Why is it so difficult for us to achieve our health goals? One reason is that our brains get it wrong. We frequently have a fantasy/reality disconnect when it comes to controlling our eating. What we think will make us feel good, what our brains try to convince us will be fun, actually often isn’t. The opposite is also true– what we think won’t make us feel good and what we think won’t be fun often leave us feeling the most satisfied and empowered.
Whenever my client, Rachel, had to go into CVS to pick up a prescription, she was in the habit of buying a bag of Reese’s cups and eating all of it. Why was Rachel doing this? Because her brain had convinced her that buying a bag of Reese’s and eating the whole thing would be great. It would taste so good and would be so enjoyable. Her brain also believed that not allowing herself to do so would mean denying herself something she really wanted, which wouldn’t feel good.
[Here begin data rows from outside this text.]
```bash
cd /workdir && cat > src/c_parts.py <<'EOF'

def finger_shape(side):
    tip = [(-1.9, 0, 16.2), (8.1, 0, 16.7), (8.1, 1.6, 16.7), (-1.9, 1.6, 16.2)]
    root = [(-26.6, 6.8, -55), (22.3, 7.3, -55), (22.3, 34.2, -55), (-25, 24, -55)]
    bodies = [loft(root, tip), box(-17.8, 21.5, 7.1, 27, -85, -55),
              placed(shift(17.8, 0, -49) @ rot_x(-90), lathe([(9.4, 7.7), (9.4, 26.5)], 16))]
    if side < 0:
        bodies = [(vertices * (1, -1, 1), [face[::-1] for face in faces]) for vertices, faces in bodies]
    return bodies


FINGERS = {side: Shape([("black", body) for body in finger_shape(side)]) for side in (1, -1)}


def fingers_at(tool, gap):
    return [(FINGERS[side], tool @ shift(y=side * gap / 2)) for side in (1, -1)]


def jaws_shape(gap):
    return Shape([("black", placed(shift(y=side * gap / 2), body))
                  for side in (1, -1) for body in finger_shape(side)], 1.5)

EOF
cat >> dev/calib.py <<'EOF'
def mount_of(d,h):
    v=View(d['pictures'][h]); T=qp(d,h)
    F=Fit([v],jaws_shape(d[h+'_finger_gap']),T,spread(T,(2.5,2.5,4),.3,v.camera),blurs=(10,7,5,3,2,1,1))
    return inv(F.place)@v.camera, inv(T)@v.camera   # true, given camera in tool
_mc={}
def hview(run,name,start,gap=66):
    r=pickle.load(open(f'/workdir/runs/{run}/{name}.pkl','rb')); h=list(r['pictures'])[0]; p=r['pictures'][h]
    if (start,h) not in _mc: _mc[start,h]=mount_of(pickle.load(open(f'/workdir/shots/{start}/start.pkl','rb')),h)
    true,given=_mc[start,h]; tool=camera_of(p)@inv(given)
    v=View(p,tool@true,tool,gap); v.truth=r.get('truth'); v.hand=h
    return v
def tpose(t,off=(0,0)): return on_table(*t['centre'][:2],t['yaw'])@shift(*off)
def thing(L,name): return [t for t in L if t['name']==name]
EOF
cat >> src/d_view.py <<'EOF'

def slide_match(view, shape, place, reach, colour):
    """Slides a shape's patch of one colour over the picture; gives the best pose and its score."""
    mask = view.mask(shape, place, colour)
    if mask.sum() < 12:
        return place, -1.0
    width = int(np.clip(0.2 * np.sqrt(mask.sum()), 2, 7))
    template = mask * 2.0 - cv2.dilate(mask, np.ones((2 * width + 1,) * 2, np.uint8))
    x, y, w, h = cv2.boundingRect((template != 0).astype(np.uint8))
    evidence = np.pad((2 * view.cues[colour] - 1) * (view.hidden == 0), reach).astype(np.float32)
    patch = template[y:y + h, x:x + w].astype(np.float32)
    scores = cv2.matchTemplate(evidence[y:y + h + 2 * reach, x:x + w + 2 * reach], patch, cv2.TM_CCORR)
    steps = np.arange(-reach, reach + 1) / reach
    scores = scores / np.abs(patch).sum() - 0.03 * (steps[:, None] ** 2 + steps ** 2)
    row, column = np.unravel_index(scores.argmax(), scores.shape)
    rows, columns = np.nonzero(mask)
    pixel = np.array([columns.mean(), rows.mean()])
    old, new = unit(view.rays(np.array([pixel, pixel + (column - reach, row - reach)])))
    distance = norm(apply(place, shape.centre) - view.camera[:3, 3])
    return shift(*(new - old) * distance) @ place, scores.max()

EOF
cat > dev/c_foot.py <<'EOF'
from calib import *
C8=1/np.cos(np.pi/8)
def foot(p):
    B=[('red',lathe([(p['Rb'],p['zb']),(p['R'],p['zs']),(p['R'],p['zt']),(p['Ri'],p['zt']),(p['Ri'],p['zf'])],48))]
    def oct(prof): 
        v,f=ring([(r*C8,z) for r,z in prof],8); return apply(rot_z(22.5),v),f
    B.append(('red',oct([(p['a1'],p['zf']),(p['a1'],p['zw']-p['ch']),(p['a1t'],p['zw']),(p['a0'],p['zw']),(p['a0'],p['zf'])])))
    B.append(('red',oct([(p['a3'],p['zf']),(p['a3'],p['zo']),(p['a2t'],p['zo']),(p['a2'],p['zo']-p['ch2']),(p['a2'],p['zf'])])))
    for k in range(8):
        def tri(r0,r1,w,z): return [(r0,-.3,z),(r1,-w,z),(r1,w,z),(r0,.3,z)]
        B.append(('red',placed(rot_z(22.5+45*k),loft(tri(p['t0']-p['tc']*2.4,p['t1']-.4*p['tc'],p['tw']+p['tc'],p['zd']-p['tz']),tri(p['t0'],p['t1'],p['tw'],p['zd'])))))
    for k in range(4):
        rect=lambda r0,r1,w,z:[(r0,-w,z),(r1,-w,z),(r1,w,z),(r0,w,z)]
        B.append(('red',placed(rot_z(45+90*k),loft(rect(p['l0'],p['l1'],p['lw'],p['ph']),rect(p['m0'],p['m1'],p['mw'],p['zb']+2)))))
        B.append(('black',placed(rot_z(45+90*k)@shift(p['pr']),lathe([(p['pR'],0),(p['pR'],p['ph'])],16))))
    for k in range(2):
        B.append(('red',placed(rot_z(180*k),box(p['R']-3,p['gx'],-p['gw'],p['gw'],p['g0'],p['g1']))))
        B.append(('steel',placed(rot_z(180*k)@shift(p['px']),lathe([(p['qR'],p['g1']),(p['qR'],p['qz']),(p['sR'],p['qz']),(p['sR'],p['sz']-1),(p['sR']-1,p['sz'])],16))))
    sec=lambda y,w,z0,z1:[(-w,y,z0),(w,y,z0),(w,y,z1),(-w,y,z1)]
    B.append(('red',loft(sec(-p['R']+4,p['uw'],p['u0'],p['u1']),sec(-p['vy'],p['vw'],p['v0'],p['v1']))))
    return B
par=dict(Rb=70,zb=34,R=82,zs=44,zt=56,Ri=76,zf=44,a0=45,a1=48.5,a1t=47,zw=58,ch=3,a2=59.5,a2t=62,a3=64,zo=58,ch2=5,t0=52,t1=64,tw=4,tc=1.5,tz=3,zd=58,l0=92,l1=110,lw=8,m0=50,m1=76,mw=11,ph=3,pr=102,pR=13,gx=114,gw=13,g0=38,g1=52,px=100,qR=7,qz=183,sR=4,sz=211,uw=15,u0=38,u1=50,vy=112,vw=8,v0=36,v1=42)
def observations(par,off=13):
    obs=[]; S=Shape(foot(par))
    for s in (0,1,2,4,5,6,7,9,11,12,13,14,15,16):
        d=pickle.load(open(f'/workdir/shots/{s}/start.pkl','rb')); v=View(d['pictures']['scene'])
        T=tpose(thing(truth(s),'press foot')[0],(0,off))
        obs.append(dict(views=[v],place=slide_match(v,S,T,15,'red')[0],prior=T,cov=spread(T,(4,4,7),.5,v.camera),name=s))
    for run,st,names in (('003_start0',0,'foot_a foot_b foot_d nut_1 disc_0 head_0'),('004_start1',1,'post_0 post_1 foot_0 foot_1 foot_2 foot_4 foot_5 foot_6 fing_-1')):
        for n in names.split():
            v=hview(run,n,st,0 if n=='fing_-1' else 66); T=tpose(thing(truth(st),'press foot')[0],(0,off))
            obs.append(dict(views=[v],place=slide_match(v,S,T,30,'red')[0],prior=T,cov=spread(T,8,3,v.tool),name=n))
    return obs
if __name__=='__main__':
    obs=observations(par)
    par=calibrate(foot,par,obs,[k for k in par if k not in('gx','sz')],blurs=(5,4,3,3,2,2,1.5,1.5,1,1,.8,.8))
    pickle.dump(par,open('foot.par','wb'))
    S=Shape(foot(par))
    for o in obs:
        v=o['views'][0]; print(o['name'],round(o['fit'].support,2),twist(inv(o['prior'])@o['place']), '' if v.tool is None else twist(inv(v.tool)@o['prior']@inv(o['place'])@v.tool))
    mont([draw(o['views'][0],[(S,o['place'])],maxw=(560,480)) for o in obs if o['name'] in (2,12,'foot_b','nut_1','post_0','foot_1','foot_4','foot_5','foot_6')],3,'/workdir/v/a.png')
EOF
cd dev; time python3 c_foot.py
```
When Rachel and I took the time to pause and pay attention to how eating a whole bag of Reese’s actually made her feel, the picture was not nearly as rosy. She realized that she felt physically sick and psychologically defeated.
There was a time recently when Rachel was in CVS, saw the Reese’s, and was able to overcome her usual habit and not buy them. We discussed what evidence she gathered from this situation and the reality was that she felt great. She felt in control and proud of herself. Over time, Rachel found it easier and easier to not buy and eat a whole bag of Reese’s at CVS because she’d built up an enormous amount of evidence that doing so made her feel terrible and that not doing so did the opposite. Eventually, her brain stopped buying into the fantasy it had created and started paying attention to reality.
Another example of how our brains get it wrong can be seen with my client, Paul. Paul was very resistant to planning dinner in advance. His brain believed that having to do so would restrict him and wouldn’t feel good. His brain also believed that not having to plan dinner in advance and getting to eat whatever he most felt like in that moment would feel great. The problem was that not having a dinner plan was sabotaging Paul. By dinner time, he was hungry and tired from the day’s work, and he and his partner would squabble about what to have for dinner. More times than not, Paul would end up overeating and regretting doing so. I convinced Paul to try planning dinner in advance for one week and compare what actually happened to what his brain had predicted would occur.
No surprise, Paul found that planning dinner in advance actually made him feel good. He never planned to eat something he didn’t like, and when he got to dinner time, having a plan helped keep things peaceful between his partner and him. Paul was able to stay in control and feel good about his eating choices.
With this evidence, Paul was able to see that the fantasy of not planning dinner in advance didn’t hold up to reality. Instead of giving him freedom, not making a dinner plan caused friction with his partner, as well as leading him to overeat, which he then regretted. Paul also realized that his idea that planning dinner would restrict him from eating what he wanted wasn’t accurate. The reality was that he felt so much better when he planned dinner in advance.
Just like Rachel and Paul, if you struggle with eating, chances are that your brain probably believes some (if not many!) things about food and eating that aren’t actually true. The way to combat this problem is to start gathering evidence. Start paying attention to how things actually make you feel, and not just how your brain believes they will make you feel. Over time, when you accumulate enough evidence, it becomes easier to do the things that make you feel good and overcome the urge to do the things that leave you feeling bad!